In the new contract proposal, Sims said, changes are made in the letter of understanding that would give the company more leeway to change and combine job assignments.

“Under those changes,” he said, “we think we could lose up to 100 jobs at Mead during the coming year.”

The job loss through restructuring and consolidation that Mead union leaders fear in the proposed contract, though, has already occurred at Trentwood.

In a sharp departure from its traditional management approach during the past two years, Kaiser has given its employees more influence over and responsibility for plant operations and productivity. The company and union together designed a reorganization of the rolling mill that eliminated 70 management and 300 union jobs and increased both quality and productivity. Under the agreement, the company will match productivity gains with a capital investment program designed to ensure the long-term future of the plant.

In any case, the contract proposal is so complex that whether it ultimately represents concessions to the company, a standstill, or an overall gain for the union depends on a range of issues, including how metal prices and inflation unfold over the life of the contract.

Given those complexities, combined with the volatile period of history Kaiser and the Steelworkers have been through over the past decade, it is not surprising that the company’s two largest union locals are taking divergent stances on this contract.

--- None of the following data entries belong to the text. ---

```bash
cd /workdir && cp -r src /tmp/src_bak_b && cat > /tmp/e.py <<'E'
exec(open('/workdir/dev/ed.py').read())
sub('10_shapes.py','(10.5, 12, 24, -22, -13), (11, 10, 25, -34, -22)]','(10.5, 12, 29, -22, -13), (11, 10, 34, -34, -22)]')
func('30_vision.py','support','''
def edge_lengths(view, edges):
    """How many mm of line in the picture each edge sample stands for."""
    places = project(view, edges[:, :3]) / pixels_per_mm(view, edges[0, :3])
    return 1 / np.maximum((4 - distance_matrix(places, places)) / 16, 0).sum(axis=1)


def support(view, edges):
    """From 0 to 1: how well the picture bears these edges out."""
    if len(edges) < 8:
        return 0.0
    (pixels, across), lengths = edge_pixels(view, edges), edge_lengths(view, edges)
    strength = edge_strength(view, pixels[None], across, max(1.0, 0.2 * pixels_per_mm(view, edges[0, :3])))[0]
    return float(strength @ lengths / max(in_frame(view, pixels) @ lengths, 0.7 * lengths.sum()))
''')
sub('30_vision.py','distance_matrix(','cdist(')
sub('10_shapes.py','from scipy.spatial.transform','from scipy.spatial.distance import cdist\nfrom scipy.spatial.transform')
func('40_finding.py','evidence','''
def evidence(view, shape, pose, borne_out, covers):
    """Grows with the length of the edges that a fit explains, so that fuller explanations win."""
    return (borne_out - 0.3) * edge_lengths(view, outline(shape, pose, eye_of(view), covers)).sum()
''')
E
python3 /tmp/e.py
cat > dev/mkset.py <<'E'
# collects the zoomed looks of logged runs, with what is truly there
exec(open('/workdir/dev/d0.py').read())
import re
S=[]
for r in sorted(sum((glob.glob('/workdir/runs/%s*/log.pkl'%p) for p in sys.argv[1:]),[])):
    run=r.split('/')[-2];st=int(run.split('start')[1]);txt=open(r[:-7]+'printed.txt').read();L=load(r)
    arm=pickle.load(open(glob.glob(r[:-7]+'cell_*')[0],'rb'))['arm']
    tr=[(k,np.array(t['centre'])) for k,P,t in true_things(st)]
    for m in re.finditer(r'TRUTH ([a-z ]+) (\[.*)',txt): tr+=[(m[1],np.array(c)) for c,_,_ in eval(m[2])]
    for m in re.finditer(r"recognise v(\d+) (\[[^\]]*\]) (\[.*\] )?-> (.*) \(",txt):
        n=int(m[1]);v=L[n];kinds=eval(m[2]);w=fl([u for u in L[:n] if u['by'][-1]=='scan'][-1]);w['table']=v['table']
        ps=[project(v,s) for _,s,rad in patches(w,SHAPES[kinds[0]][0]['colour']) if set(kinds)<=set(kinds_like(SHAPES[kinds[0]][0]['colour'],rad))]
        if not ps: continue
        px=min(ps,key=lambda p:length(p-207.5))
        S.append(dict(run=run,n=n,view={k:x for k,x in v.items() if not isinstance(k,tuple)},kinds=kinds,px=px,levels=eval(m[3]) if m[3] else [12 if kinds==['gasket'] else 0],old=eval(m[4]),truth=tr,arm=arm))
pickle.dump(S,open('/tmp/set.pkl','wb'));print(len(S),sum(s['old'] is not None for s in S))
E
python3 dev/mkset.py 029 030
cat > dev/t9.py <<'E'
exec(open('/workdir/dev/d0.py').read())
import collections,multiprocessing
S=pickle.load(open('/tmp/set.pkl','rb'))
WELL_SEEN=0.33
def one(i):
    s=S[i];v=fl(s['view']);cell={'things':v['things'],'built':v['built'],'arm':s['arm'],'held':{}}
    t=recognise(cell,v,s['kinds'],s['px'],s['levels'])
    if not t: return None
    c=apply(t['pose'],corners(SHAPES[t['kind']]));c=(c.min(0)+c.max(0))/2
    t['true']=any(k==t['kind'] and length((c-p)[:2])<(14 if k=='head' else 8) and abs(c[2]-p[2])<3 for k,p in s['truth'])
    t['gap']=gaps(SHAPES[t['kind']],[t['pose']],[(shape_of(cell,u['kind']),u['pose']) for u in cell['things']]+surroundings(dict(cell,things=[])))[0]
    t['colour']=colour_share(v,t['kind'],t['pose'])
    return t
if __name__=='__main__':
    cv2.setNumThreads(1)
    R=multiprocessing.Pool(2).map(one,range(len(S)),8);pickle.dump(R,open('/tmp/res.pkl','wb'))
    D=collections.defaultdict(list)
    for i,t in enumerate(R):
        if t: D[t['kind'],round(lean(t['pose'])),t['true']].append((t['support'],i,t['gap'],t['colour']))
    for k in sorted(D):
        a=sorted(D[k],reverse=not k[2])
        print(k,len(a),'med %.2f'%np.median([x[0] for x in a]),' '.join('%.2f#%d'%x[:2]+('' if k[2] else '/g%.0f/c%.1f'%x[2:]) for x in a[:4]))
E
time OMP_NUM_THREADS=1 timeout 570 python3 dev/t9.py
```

During the past 10 years, Kaiser has twice been on the verge of bankruptcy. It was the subject of a hostile takeover in 1988 that left the company saddled with a stifling burden of debt. It earned record profits in the late 1980s, suffered through an unprecedented depression in aluminum prices, and now appears headed toward another cycle of profit.

In some of the bleakest times during that period, the Steelworkers have ridden to the company’s rescue.

During the recession of 1983 the Steelworkers accepted a wage freeze and sacrificed benefits. In 1985, they granted more concessions amounting to about $4.50 an hour. In 1988, they recouped about $3.50 in wages and benefits. And the gains they made during the last contract negotiations in 1990, they say, still didn’t return them to their pre-1983 level.

Last year, the two sides began negotiating Oct 12. They were unable to reach agreement by the time the contract expired Oct. 31. A strike was averted when they agreed to an extension of the old contract. Talks resumed in November and on Jan. 5, the tentative contract agreement was announced.

xxxx What’s next? Steelworkers will receive ballots by mail; the union expects to know results by mid-February.